Modes of application of gonadotropin-releasing hormone agonists for endometriosis treatment

Abstract

Gonadotropin-releasing hormone (GnRH) agonists have gained extensive clinical use, ranging from reproduction to oncology. There are many clinically available GnRH agonists and these can be used via various methods of delivery, ranging from nasal application to daily subcutaneous injection and various forms of depot preparations. The depot preparations are available as once-monthly intramuscular or subcutaneous injections or 3-month depot moieties. In addition, there is also a 1-month subcutaneous implant available. However, the mode of action of all preparations is identical. The question arises of whether or not the mode of application is important for the treatment effects of endometriosis. Indeed, the course and extent of circulating serum estradiol level are different when comparing nasal with depot preparations.
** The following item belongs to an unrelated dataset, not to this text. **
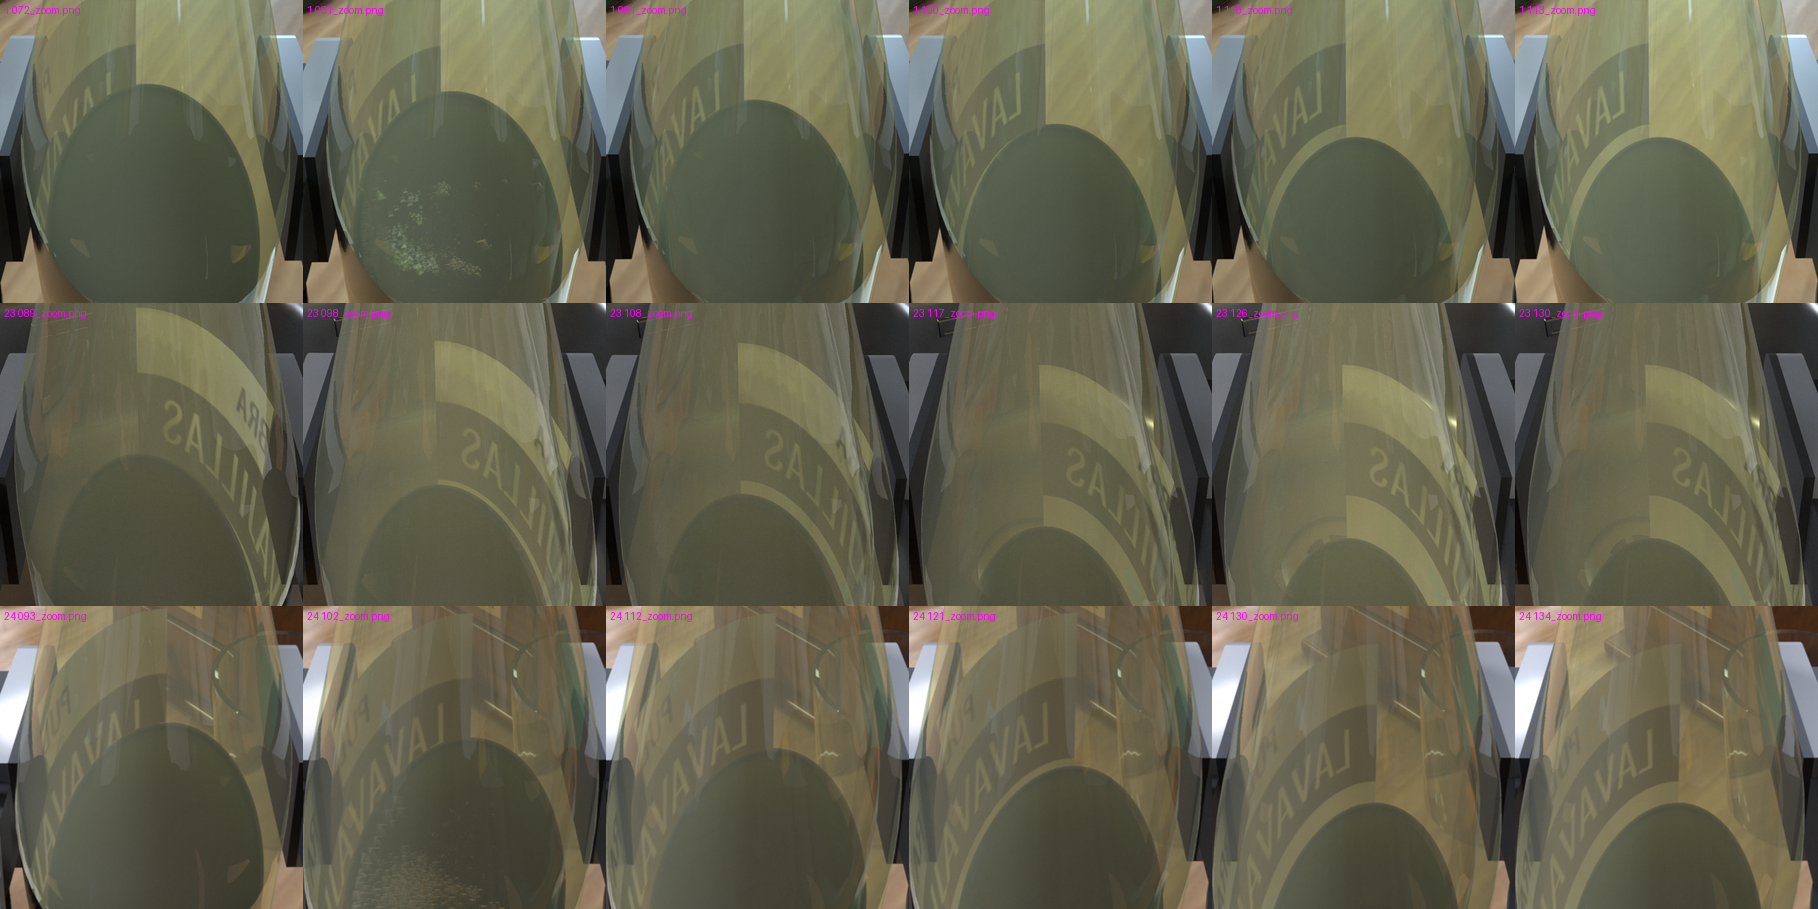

The serum estradiol concentration decreases more rapidly and distinctly with depot than with nasal preparations. Over a period of 24 weeks, the levels of serum estradiol remain higher under nasal GnRH agonist treatment, compared with the depot preparations. Histomorphological changes, such as gland diameter, gland area, cytoplasm and nuclear area, and stromal extension, change less with nasal GnRH agonist therapy than under depot GnRH-agonist treatment. This is also reflected in the spectrum and severity of side effects of nasal and depot preparations. Side effects were more prominent with depot preparations. In addition, bleeding/spotting control was better with the depot preparations. Furthermore, depot preparations had a lower recurrence rate and the time till recurrence was longer. In addition, subsequent surgical and/or medical treatments were significantly less often required with depot preparations (p < 0.05).